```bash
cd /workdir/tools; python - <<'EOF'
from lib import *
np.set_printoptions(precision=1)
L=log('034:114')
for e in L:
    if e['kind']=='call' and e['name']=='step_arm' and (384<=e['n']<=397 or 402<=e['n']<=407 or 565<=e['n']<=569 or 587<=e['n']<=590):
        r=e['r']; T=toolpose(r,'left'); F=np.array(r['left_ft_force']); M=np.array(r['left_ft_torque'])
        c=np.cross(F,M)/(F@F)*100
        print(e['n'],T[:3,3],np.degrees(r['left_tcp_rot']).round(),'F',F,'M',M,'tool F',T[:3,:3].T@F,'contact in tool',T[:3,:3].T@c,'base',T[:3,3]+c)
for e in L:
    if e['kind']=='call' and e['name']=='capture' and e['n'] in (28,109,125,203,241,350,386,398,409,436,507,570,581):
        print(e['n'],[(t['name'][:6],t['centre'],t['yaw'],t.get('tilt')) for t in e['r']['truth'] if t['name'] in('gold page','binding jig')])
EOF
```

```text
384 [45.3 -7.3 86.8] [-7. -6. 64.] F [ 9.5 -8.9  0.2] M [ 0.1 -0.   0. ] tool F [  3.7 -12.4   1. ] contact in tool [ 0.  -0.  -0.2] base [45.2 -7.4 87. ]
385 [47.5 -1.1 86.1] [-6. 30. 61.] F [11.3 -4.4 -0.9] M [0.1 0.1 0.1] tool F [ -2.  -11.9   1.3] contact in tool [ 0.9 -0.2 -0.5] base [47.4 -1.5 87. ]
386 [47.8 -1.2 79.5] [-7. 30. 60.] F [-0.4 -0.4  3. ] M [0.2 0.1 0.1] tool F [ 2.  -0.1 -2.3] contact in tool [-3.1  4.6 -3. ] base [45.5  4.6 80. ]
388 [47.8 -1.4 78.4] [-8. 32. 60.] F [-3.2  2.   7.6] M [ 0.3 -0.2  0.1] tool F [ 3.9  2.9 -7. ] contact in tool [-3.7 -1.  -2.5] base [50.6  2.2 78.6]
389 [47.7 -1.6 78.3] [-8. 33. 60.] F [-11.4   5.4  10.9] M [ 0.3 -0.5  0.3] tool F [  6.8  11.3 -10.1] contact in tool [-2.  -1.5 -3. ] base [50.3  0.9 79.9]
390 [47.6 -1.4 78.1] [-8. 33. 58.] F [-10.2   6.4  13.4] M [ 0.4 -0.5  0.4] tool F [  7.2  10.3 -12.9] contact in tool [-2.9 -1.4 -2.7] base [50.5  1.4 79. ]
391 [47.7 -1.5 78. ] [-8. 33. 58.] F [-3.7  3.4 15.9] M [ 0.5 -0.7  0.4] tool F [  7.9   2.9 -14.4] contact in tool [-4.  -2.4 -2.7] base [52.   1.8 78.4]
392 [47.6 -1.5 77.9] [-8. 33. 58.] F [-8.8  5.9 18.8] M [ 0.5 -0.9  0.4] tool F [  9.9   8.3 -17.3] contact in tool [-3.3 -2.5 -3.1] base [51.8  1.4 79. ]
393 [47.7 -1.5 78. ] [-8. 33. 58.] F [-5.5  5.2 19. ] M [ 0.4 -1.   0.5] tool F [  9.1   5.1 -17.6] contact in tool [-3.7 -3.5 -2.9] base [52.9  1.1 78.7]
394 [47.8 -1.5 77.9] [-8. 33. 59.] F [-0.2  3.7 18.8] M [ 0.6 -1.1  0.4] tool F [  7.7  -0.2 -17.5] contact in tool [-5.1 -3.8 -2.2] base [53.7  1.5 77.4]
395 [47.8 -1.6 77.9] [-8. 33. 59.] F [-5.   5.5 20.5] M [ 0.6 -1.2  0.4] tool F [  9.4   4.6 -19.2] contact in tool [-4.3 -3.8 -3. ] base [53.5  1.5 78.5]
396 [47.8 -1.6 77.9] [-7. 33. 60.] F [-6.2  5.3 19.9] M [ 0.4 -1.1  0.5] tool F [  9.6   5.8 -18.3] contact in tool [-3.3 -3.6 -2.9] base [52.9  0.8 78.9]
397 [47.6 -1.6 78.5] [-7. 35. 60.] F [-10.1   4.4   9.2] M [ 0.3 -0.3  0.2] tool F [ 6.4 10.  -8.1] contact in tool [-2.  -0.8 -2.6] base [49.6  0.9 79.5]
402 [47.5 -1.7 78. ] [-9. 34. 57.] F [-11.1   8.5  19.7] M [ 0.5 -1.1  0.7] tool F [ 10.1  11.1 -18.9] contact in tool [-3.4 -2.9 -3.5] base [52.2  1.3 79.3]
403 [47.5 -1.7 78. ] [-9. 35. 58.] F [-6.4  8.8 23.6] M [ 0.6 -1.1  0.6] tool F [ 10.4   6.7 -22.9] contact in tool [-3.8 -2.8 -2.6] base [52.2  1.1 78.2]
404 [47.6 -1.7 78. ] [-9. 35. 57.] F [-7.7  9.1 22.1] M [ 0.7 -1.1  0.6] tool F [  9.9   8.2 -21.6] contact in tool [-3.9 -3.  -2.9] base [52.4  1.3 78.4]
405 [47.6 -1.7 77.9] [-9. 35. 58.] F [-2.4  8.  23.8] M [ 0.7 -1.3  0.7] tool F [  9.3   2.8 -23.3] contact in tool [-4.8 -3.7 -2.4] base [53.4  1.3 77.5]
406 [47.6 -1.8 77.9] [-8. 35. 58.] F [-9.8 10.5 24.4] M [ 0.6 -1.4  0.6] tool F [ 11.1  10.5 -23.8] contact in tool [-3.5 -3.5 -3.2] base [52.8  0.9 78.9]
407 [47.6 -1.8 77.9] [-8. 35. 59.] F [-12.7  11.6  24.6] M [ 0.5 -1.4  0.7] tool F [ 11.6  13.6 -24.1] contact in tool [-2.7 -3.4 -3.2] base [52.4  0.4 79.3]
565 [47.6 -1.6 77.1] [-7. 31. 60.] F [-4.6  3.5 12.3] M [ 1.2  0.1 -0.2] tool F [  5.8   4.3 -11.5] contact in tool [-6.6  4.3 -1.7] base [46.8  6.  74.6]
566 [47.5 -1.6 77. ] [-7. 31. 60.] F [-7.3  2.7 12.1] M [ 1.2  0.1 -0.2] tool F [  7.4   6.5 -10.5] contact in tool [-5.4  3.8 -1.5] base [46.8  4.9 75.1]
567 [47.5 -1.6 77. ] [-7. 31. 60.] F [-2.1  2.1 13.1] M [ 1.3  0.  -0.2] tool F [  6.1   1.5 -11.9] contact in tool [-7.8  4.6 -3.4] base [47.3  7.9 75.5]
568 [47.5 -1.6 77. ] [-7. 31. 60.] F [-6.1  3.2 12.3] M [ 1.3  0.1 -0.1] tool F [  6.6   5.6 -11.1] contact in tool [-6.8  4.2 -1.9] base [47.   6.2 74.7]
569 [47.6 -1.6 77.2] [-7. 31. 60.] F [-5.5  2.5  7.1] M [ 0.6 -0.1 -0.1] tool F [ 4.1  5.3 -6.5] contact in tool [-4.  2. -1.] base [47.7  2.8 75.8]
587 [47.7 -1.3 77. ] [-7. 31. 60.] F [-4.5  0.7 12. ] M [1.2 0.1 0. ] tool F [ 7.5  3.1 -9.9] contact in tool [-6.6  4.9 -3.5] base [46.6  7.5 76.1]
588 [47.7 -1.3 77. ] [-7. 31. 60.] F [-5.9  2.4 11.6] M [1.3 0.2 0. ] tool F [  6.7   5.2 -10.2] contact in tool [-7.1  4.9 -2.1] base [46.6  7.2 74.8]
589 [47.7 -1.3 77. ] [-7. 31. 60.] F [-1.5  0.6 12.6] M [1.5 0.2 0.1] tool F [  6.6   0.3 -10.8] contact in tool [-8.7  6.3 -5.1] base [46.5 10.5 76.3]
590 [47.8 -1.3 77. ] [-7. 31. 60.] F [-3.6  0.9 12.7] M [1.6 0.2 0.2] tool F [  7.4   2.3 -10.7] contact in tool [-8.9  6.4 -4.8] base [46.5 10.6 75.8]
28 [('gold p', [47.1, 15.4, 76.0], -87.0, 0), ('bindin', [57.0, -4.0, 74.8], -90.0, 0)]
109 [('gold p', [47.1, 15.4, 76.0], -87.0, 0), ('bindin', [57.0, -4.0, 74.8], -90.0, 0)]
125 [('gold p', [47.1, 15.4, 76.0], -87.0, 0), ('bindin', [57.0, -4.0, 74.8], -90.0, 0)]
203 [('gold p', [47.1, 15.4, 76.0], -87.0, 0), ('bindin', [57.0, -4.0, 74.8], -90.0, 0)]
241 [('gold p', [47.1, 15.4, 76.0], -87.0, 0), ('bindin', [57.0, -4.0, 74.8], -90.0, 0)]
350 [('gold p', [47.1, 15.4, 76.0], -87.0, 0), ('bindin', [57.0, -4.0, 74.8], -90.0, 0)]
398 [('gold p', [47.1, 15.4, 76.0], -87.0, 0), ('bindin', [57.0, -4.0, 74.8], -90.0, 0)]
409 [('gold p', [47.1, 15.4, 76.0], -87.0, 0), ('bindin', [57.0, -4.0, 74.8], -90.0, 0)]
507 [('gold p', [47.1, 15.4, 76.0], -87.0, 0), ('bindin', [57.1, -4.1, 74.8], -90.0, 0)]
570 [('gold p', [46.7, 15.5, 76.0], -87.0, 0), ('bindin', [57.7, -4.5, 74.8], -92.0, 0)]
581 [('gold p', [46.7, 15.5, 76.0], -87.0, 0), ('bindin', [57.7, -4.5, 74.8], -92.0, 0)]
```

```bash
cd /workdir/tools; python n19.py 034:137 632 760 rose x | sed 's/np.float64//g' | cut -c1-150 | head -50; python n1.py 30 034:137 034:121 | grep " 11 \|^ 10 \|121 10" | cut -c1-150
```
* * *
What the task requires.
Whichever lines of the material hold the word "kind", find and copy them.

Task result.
    if e['kind']=='call' and e['name']=='step_arm' and (384<=e['n']<=397 or 402<=e['n']<=407 or 565<=e['n']<=569 or 587<=e['n']<=590):
    if e['kind']=='call' and e['name']=='capture' and e['n'] in (28,109,125,203,241,350,386,398,409,436,507,570,581):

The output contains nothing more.